At the outbreak of the War of the Pacific in 1879, he was a Frigate Captain. He embarked on the ironclad Huáscar as Chief-of-Staff for the First Naval Division. He was present at all the battles fought by that vessel, under the command of Admiral Grau, including the Battle of Angamos, where he was wounded by an exploding grenade in the control tower. Because of this, he was unable to take command of the Huáscar after the deaths of Admiral Grau and his second-in-command, Captain Elias Aguirre Romero. Carvajal was taken prisoner and obtained his release through an exchange. He was hailed as a hero throughout Peru.

== Later career ==
In 1880, he was commissioned to visit Europe to obtain arms and supervise the construction of the gunboats Lima and Callao in England and, in 1883, was elected for congress representing Andahuaylas, becoming part of the Congress that gathered in Arequipa, the seat of Admiral Lizardo Montero's government.
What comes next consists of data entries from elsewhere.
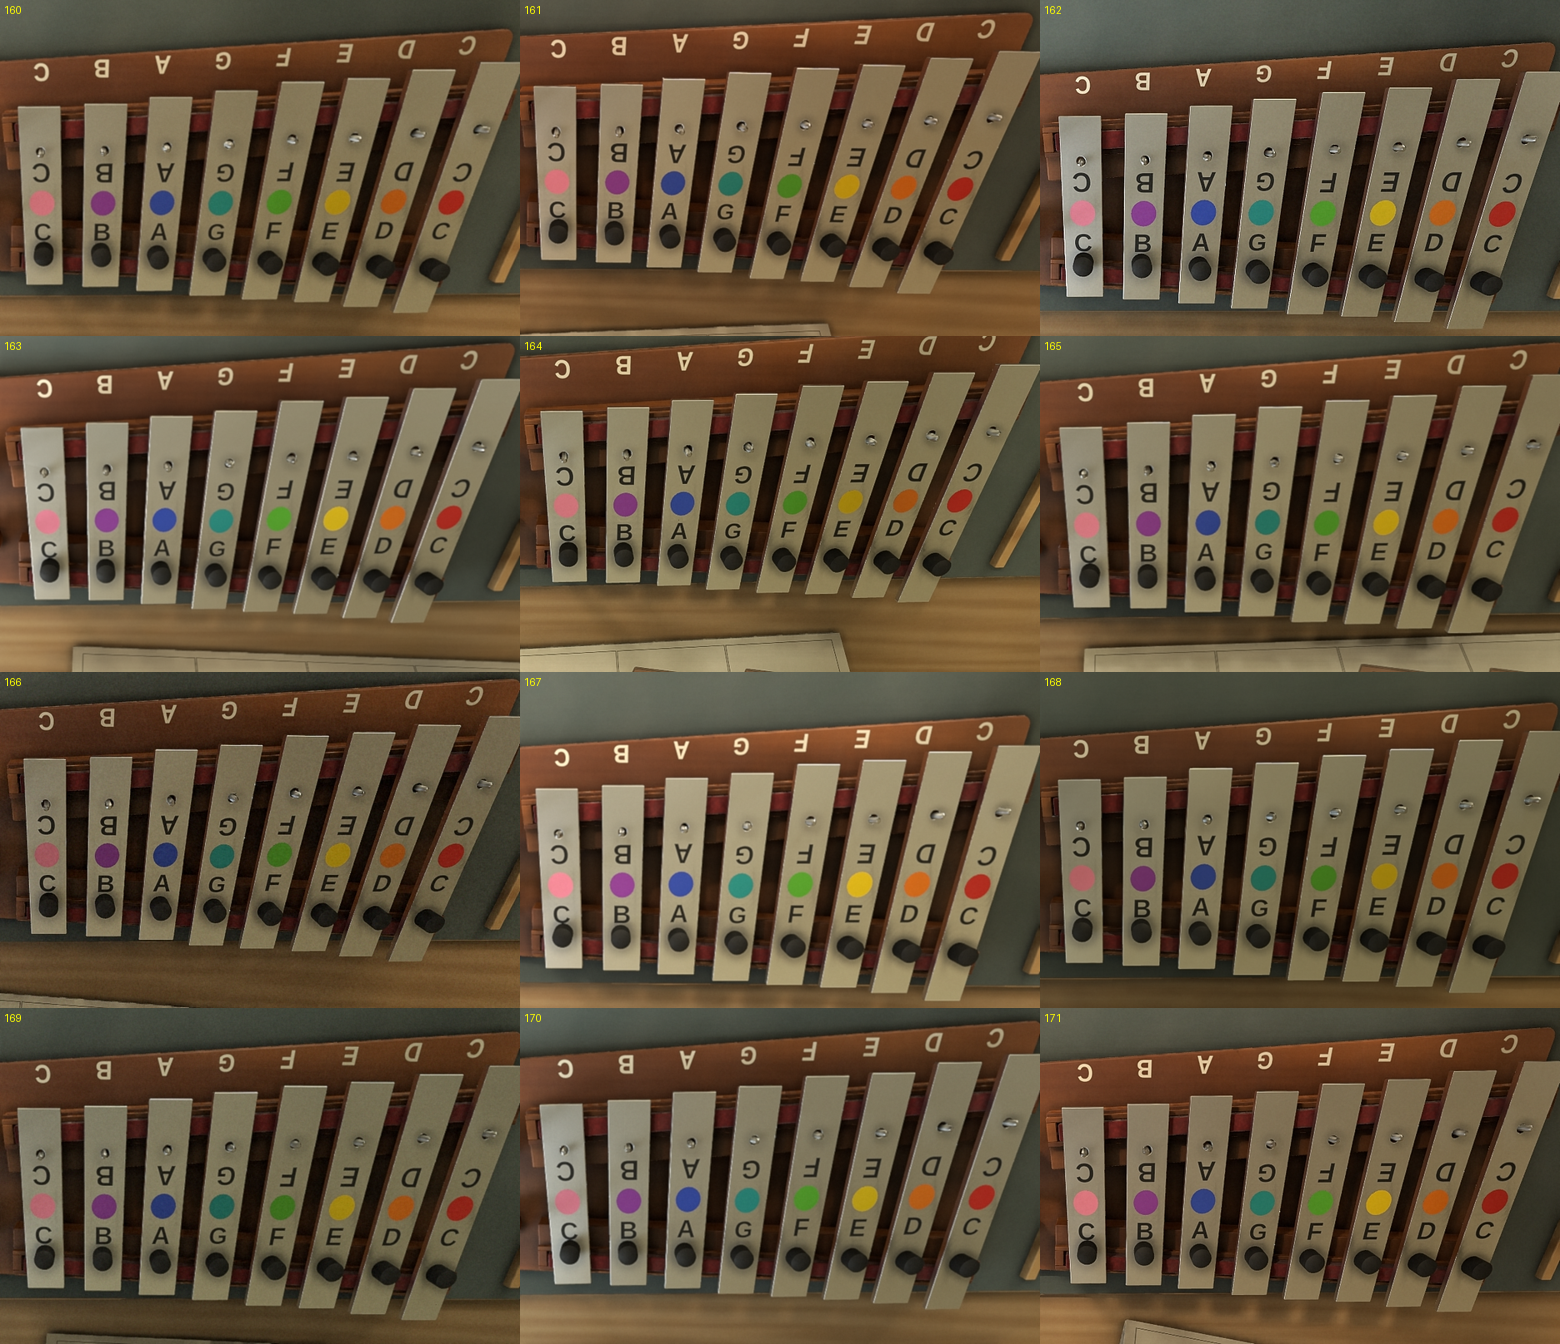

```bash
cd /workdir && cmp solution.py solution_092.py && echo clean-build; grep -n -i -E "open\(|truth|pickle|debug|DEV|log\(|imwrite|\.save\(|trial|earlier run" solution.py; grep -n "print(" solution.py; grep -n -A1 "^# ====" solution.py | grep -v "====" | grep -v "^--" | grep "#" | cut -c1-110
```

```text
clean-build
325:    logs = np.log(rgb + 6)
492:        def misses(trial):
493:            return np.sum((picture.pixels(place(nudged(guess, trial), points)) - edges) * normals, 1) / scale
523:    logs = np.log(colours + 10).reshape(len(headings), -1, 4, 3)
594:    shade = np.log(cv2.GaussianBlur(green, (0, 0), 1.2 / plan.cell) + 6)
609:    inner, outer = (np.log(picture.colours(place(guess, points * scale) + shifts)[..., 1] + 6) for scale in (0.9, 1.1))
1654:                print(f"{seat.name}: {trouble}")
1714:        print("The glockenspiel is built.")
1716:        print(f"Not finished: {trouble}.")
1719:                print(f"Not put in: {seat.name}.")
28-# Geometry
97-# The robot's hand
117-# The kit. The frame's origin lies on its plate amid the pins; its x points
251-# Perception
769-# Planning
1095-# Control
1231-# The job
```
In 1890, he headed the mission that went to Valparaíso to repatriate the remains of the Peruvians who had died there during the war. Towards the end of the Remigio Morales Bermúdez administration, he was named Minister of Finance and Commerce, a position he held until Morales' death in 1894. Following the Pierolista coup he was placed on trial, but the case was dismissed.

He was Director of the Military Preparatory School (1897-1898), Prefect of Junín Province (1899), Director of the Military Academy (1900) and the Minister of War (1900). He was promoted to Admiral in 1901. Later, he was named President of the Navy's Board of Governors (1902). He made a trip to Europe (his fourth) to supervise construction of the cruisers Almirante Grau and Coronel Bolognesi in the English shipyards, and personally commanded their maiden voyages to Peru in 1907.

In 1913, he was named Admiral of the Fleet and served another term as Minister of War (1913-1914). He became the Second Vice President of Peru during the second term of President José Pardo (1915-1919). He retired in 1927, after almost sixty years of public service.